Efficient utilization of crude glycerol as fermentation substrate in the synthesis of poly(3-hydroxybutyrate) biopolymers

Authors: Ashby, Richard - Rick; Solaiman, Daniel; Strahan, Gary

Submitted to: Journal of the American Oil Chemists' Society
Publication Type: Peer Reviewed Journal
Publication Acceptance Date: 1/3/2011
Publication Date: 7/1/2011
Citation: Ashby, R.D., Solaiman, D., Strahan, G.D. 2011. Efficient utilization of crude glycerol as fermentation substrate in the synthesis of poly(3-hydroxybutyrate) biopolymers. Journal of the American Oil Chemists' Society. 88:949-959.

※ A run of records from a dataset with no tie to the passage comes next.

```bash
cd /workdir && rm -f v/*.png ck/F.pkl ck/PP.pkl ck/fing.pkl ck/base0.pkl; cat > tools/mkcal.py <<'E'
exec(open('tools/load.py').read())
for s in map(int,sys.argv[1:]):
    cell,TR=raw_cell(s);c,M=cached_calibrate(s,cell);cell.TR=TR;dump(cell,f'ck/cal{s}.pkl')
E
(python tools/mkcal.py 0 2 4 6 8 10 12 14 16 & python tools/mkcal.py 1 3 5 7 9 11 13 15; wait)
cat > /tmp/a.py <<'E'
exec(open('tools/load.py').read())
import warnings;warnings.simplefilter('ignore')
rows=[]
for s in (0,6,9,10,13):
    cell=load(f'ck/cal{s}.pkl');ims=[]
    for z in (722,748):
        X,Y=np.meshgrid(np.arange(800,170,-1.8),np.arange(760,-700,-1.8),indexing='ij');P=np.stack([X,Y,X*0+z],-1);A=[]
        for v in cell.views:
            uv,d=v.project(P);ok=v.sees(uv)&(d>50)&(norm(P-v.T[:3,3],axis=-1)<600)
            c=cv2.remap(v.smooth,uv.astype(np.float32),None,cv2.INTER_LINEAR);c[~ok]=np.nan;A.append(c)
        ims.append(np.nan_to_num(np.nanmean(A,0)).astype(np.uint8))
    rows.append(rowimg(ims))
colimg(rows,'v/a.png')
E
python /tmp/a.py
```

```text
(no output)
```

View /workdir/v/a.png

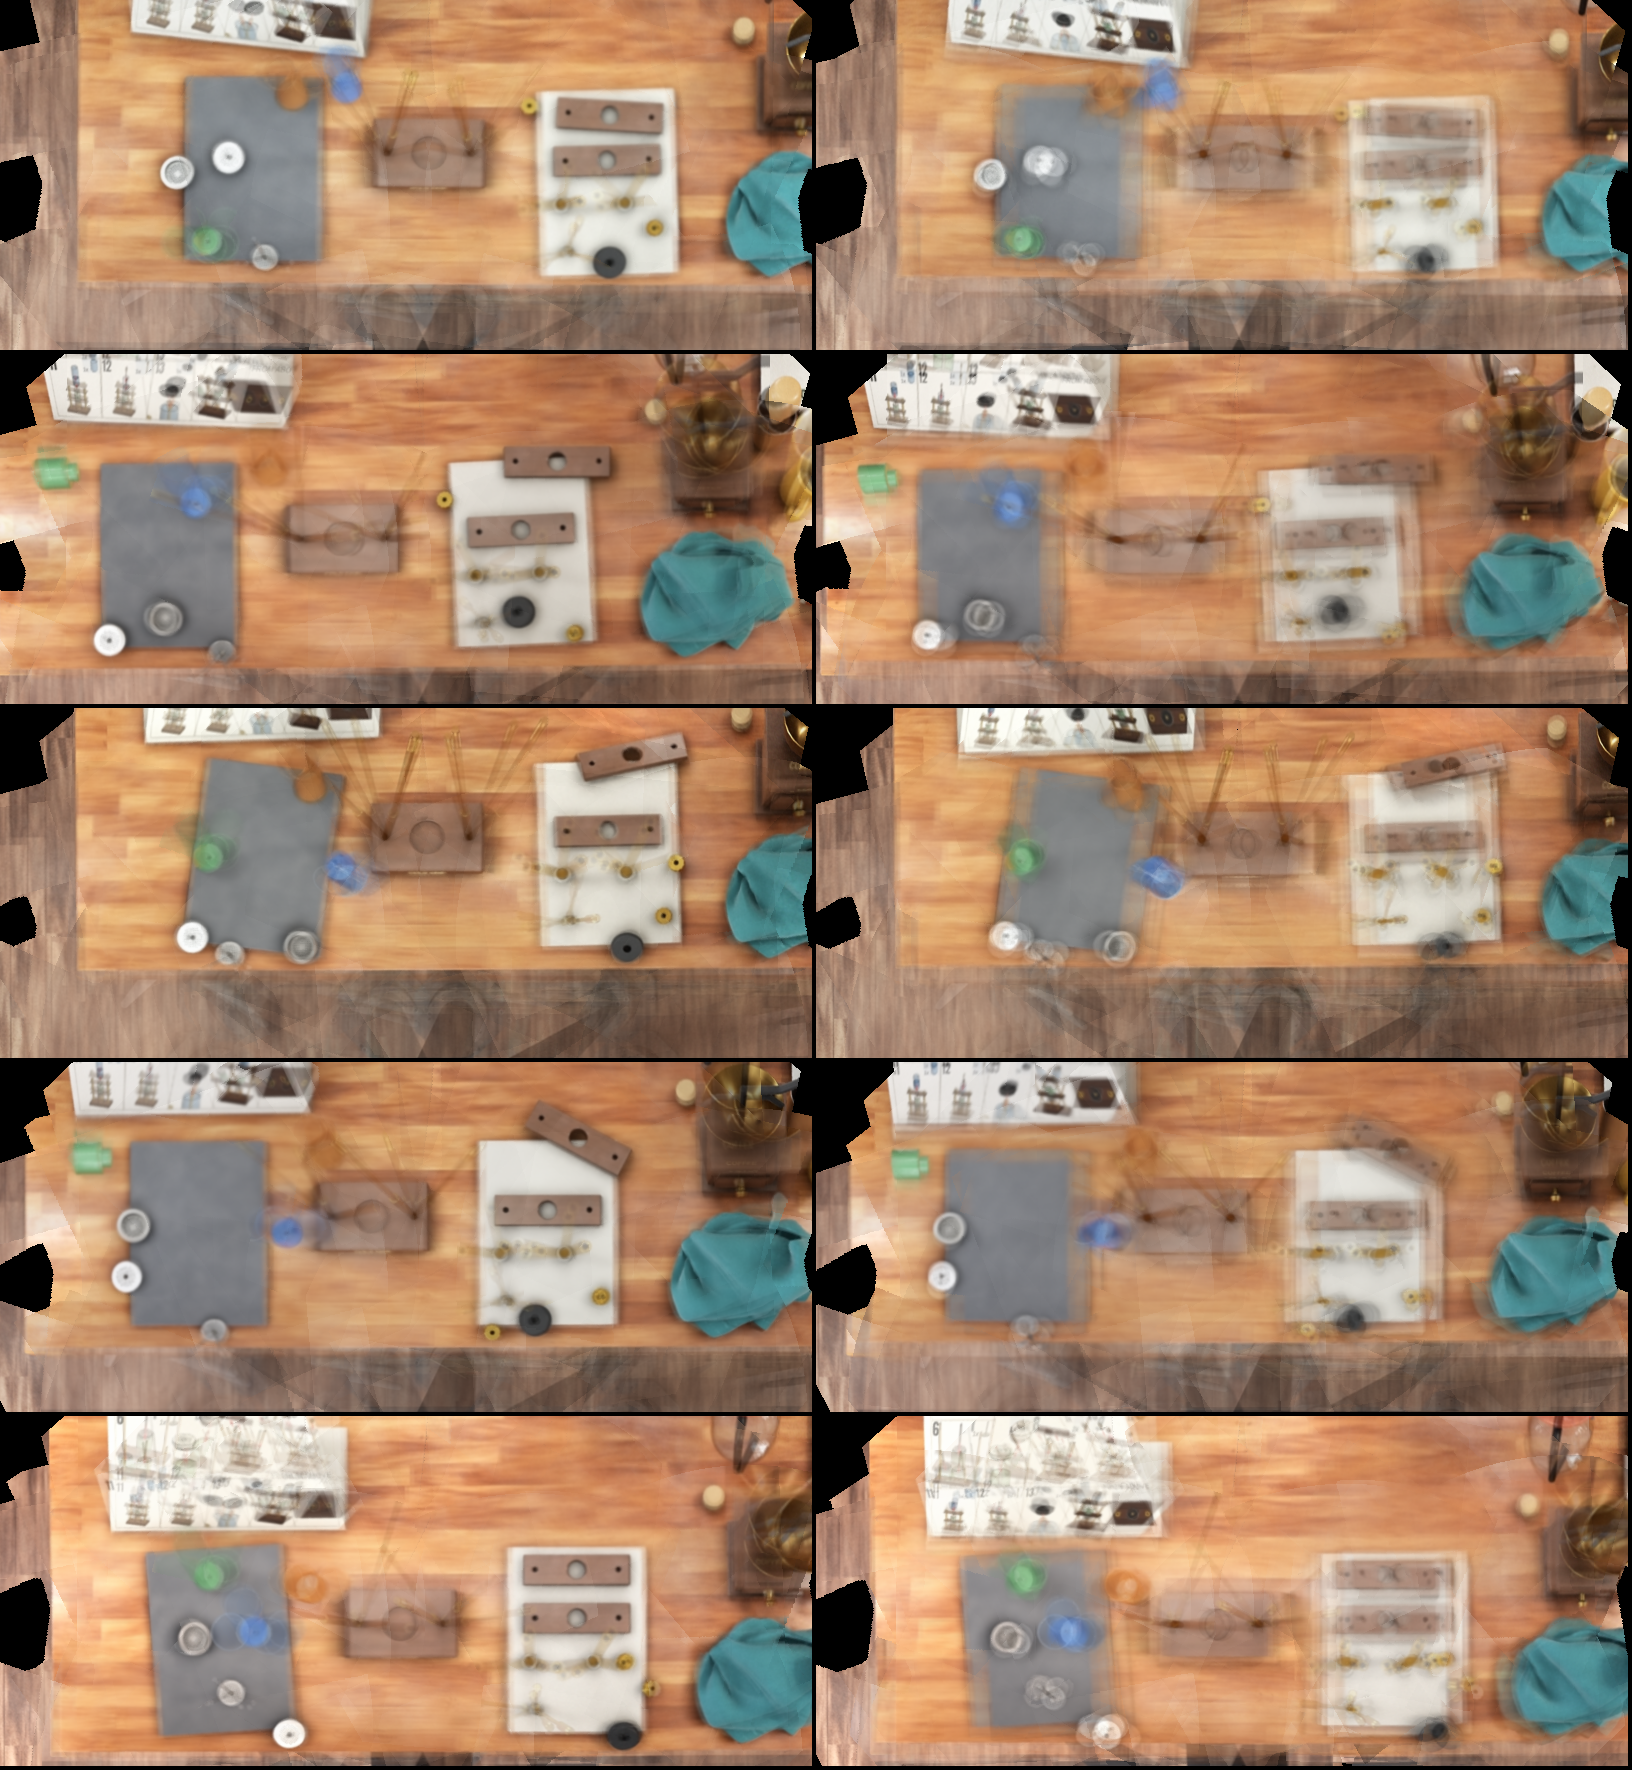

Interpretive Summary: As focus shifts towards the production and utilization of biobased, renewable fuels, research is underway in a cost-cutting effort to ease production overhead and bring pricing more in line with petroleum-based fuels. One of the primary research focus points is in the development of innovative uses for any coproducts derived from biofuel synthesis. Biodiesel is one class of biofuel that has made worldwide inroads in recent years, however; biodiesel production results in a crude glycerol coproduct that represents approximately 10% of the total output, thus saturating the glycerol market. Many researchers are working to develop new uses for this crude glycerol coproduct by using it to chemically synthesize value-added products such as 1,2- and 1,3-propanediol (antifreeze applications) and glycerol-based polyesters (plastics) among others. Our research focus has been on crude glycerol as a fermentation substrate (food for microorganisms) for biological syntheses. In the present work, we demonstrated that crude glycerol (regardless of the specific source) can be used in fermentation applications to produce valuable, environmentally-friendly poly(3-hydroxybutyrate) (PHB) biopolymers that have potential in structural applications. We determined optimum fermentation conditions for polymer production and maximum glycerol utilization (limiting waste) as well as analyzed the specific physical properties of the resulting polymers. Thus, by using this crude glycerol coproduct we were able to demonstrate a new use for the coproduct plus produce a biopolymer that is known to possess properties comparable to polyethylene and polypropylene with the added benefit of biodegradability. By increasing the number of new outlets for coproducts (incl. crude glycerol) the value of these typical waste materials increases allowing biofuel producers an avenue to sell these coproducts and help offset the higher production costs of biobased fuels.

Technical Abstract: One refined and 2 crude glycerol samples were utilized to produce poly(3-hydroxybutyrate) (PHB) by Pseudomonas oleovorans NRRL B-14682. Fermentation conditions were determined to efficiently utilize glycerol while maintaining PHB yields. A batch culture protocol including 1% glycerol and an aeration rate of 3 standard liters per minute were best for PHB synthesis (ave. yield = 1.0 +/- 0.2 g/L at 48 h) and glycerol utilization which varied from 39% to 63% after 48 h depending on the crude glycerol sample. PHB molecular weights decreased as the MeOH media concentration increased. Refined glycerol resulted in PHB with number average molecular weights (Mn) of 314,000 g/mol which decreased by 17% and 90% as MeOH concentrations increased to <0.005% and 0.85%, respectively. Proton (1H) NMR demonstrated the presence of glycerol-based end-capping, which was confirmed by Doneshot proton diffusion experiments for “DOSY” analyses, which showed smaller diffusion constants (D) for the PHB synthesized from refined (D ~ 0.08 x 10exponent-10 m2/s) and crude glycerol (D ~ 0.3 x 10exponent-10 m2/s) than for free glycerol (D ~ 13 x 10exponent-10 m2/s) that was added to PHB synthesized from oleic acid prior to NMR analysis.